It's time for the move, and I think it's being executed mostly right. In particular I'm glad Manny gave him a fair chance to work through it. I think there's a big difference between the way Bergmann's troubles were handled these last weeks and at the start of the season when he was banished to the pen after two bad innings and to Columbus after a third. I think that's jerking a guy around. He'd earned his rotation spot and deserved more of a chance.
But this fall he had more than enough time to pull out of it, and it's reasonable to give some kids a chance. If a) Hill comes back, b) another kid develops, or c) we acquire another starter in the off season, Bergmann could easily get bumped into the sixth starter/long man from the bullpen. (Although with Perez becoming a free agent, we'd need two new starters to emerge, assuming Perez isn't resigned.)
Indeed, I think Bergmann could be a very valuable chit for us in that role. Remember, a typical team gets 20% of their starts from pitchers who aren't among their top five. I still believe Bergmann can be solidly among the best 120 starters in MLB, and the spot starter/sixth guy often gets significant innings. Again, however, if you're going to use a guy that way, it has a lot better chance for success if the manager can say to him, "we believe in you, and we're going to do this because we think it give us the best chance to win. I know you're disappointed, but you are going to get your chance to help us win." That's another reason why it matters how this demotion was done.

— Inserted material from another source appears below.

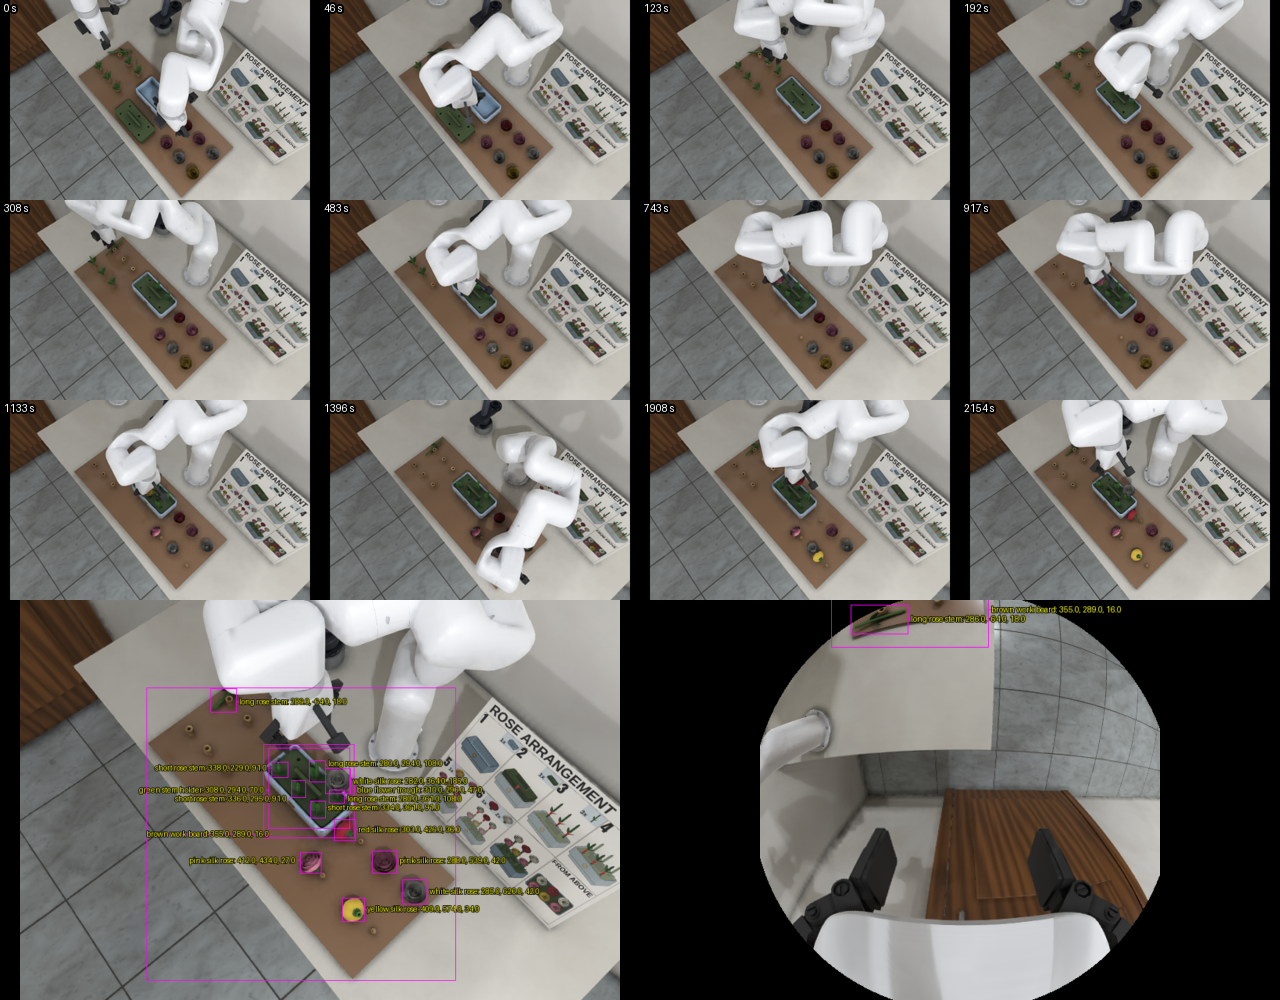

As much credit as I give to Manny for how he's handled this so far, I thought Bowden's quote on Nationals Journal smacked of more Bergmann-jerking:
Harlan: Explain the decision.This quote somehow implies that Martis earned the promotion by outpitching Bergmann. I'm sorry, but the Wowin' Curacaoan threw more balls than strikes, had baserunners on all night, walked a ton, and didn't pitch well really at all. His final line looked ok, but he was lucky, and I'm sure he'd be the first to admit it. It's unfair to Bergmann to suggest that he's being benched because Martis has somehow proven that he gives us a better chance to win. Mark my words--we'll be howling for Martis to go back to the pen sometime sooner than later. That doesn't mean it doesn't make sense to give him a shot and let him learn at the big league level, but I haven't seen anything to convince me that the 21-year-old Martis is better than Bergmann right now, as Bowden implies.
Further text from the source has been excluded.